Delapan Belas

4.7K 335 16
                                    

Zani sendiri di rumah, sejak tadi pagi gadis itu sama sekali belum makan. Untuk berjalan ke dapur saja, dia merasa lemas. Zani tadi sudah menelepon Ifzal, tetapi sama sekali tak diangkat. Dia yakin, Ifzal pasti sibuk dengan Citra.

Zani memejamkan matanya, kepalanya pusing, badannya semuanya sakit, tenggorokannya gatal karena tak minum seharian ini, dan mulutnya juga yang terasa pahit. Untuk tidur saja, dia merasa seperti dunia berputar.

Ponselnya yang diletakkan tepat di samping bantal bergetar, Zani menghembuskan napasnya kasar, rasanya dia tak mau menggerakkan anggota tubuhnya. Tangannya bergerak, mengambil ponselnya, kemudian mengangkat panggilan yang ternyata dari Ifzal.

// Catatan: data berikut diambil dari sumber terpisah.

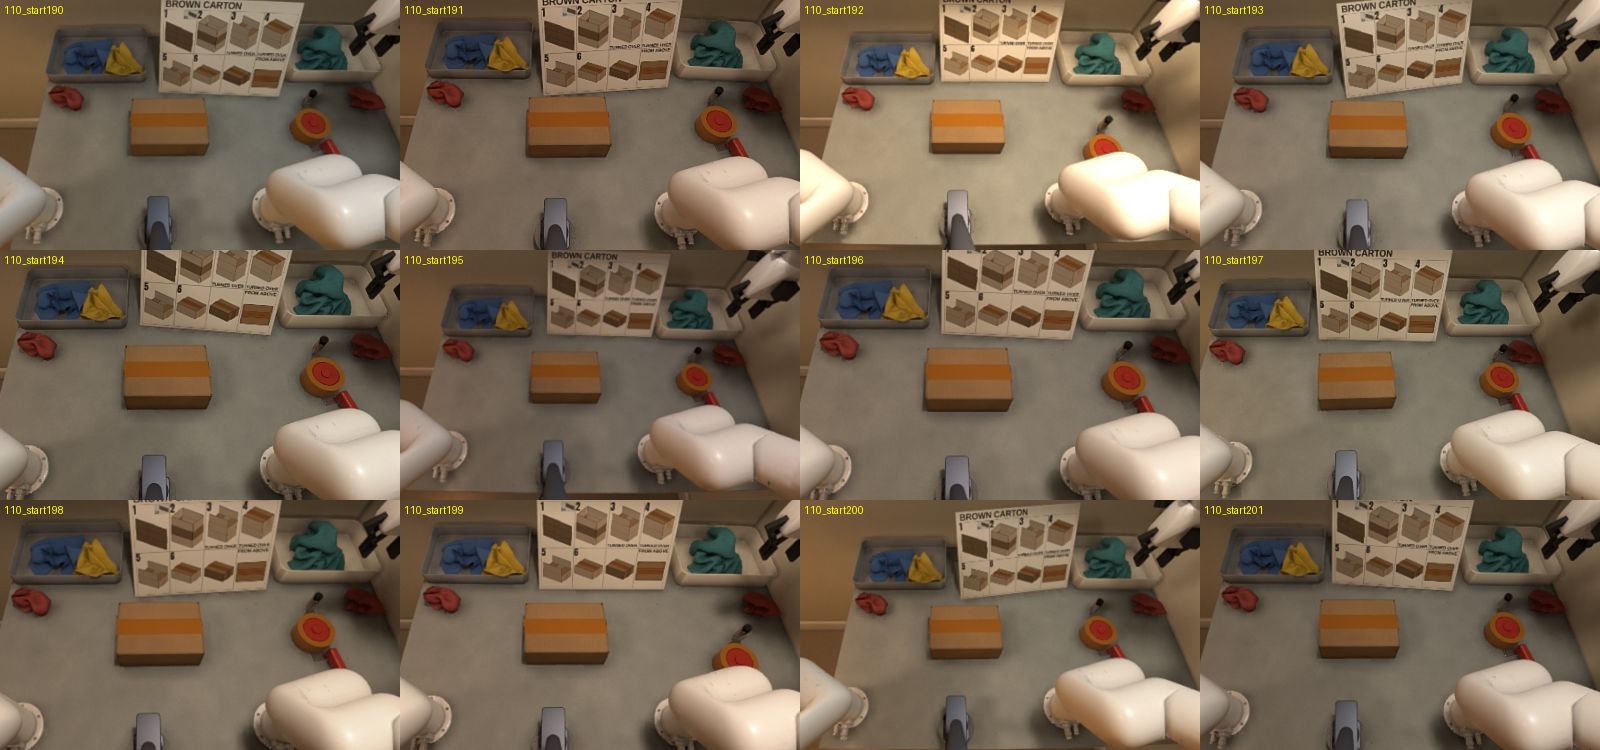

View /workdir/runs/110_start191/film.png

"Halo," sapa Zani dengan suara seraknya.

"Kenapa lagi? Kamu gak tahu kalau Citra lagi sakit?"

Zani menghela napasnya. Dia sedang tak ingin berdebat dengan Ifzal saat ini.

"Aku sakit, di rumah gak ada siapa-siapa. Bisa tolong kemari?"

Sekalipun dia sudah tahu kalau Ifzal tak akan datang ke rumahnya karena mengingat Citra yang juga sakit. Di seberang sana, terdengar suara helaan napas dari Ifzal, kemudian Zani juga mendengar suara Citra yang bertanya pada Ifzal. Ini kali pertama Zani mendengar suara Citra yang terdengar lembut.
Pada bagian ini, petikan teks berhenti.